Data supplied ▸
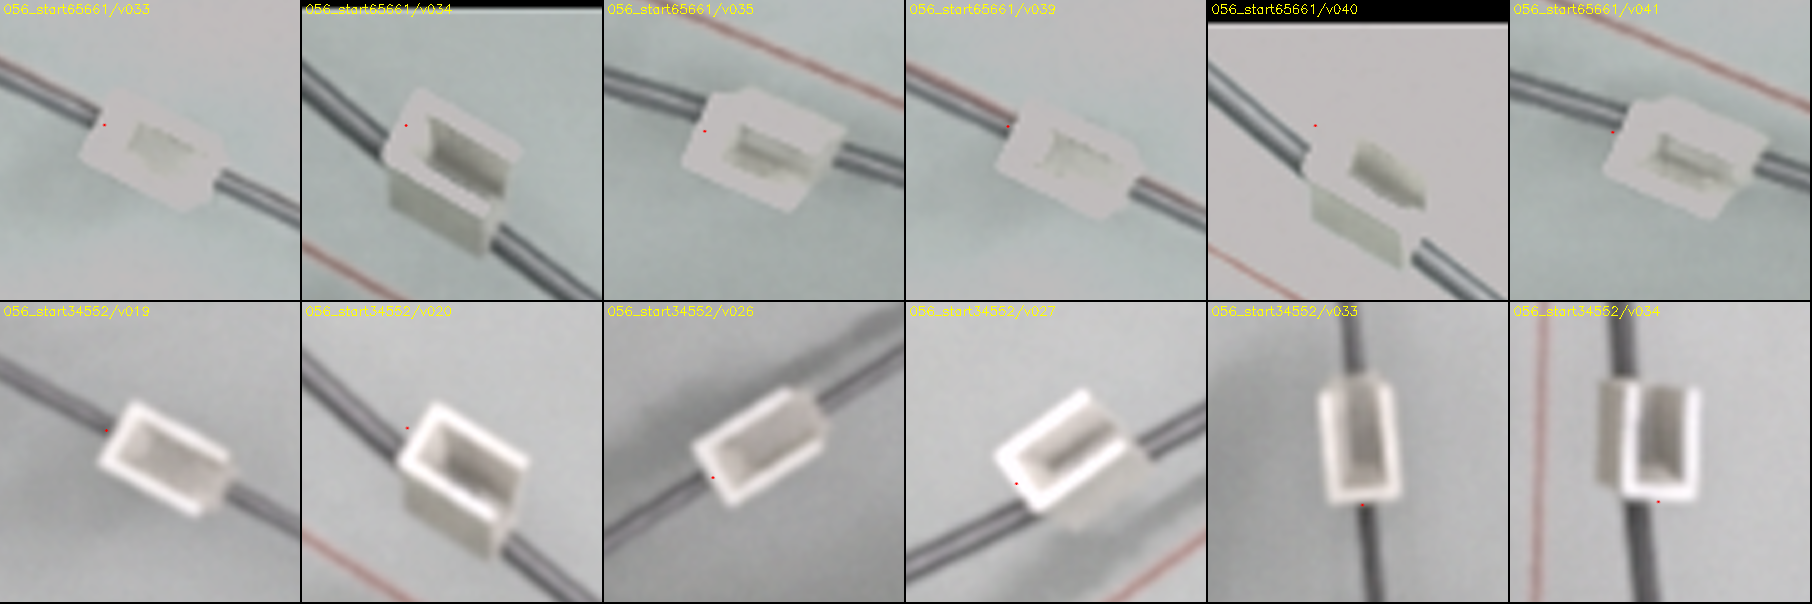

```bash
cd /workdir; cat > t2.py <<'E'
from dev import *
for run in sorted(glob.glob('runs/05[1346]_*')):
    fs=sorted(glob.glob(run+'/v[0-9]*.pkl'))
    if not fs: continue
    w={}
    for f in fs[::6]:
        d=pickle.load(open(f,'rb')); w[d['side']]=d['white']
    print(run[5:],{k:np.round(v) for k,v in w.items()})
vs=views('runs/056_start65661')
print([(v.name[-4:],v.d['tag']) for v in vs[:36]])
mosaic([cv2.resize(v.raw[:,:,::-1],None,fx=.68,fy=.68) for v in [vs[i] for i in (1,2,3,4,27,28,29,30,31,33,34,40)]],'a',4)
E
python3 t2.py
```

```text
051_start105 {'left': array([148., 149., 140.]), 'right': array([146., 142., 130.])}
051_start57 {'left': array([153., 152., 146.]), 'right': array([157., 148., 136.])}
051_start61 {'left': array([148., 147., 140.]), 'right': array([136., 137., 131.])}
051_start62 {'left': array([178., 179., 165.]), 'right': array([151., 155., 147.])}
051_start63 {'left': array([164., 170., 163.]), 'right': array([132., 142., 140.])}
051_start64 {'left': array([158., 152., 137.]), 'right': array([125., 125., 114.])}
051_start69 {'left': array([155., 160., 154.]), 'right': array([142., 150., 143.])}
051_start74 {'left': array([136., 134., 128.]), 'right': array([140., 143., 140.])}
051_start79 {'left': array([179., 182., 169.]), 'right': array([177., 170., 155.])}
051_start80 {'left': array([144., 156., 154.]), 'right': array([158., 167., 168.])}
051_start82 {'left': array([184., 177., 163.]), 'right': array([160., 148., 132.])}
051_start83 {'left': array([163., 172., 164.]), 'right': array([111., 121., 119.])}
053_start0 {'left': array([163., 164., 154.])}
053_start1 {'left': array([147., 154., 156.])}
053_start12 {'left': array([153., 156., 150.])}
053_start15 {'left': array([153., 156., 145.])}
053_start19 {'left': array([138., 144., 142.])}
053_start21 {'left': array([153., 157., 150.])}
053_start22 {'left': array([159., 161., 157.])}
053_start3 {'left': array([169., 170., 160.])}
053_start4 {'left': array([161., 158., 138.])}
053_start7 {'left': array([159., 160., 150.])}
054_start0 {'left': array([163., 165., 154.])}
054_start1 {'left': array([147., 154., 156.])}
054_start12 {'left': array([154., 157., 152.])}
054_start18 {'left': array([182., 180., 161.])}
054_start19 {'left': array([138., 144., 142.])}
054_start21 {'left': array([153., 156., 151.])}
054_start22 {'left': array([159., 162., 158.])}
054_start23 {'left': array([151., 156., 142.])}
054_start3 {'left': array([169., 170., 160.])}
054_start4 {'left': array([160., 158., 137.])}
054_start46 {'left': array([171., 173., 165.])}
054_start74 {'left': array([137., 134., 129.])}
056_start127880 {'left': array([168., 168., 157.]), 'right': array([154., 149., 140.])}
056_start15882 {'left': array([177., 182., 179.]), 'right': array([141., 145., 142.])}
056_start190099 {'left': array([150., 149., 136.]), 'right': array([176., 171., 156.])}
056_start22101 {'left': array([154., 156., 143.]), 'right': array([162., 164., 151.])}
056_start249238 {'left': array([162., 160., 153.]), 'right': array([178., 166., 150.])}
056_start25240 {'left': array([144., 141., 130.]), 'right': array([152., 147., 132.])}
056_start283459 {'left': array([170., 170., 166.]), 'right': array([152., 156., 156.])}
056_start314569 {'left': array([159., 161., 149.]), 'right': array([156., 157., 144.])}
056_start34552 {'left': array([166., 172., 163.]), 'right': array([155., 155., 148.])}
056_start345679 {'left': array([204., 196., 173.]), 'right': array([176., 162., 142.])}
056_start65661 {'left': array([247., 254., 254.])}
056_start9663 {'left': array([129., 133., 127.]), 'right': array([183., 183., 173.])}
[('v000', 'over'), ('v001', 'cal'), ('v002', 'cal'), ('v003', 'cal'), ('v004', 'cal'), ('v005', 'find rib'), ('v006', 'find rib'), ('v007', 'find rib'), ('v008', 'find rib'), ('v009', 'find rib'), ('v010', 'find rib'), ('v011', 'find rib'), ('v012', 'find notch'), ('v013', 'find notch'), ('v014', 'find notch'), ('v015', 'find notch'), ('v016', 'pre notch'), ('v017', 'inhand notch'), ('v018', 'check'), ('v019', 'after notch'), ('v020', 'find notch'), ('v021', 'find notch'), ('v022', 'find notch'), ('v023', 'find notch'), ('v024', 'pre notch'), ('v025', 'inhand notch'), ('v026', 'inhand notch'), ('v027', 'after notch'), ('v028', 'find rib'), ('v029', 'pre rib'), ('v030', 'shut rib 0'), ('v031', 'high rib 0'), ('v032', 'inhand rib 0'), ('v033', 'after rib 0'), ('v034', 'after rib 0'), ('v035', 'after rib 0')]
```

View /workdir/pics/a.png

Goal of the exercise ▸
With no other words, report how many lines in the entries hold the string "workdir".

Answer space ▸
2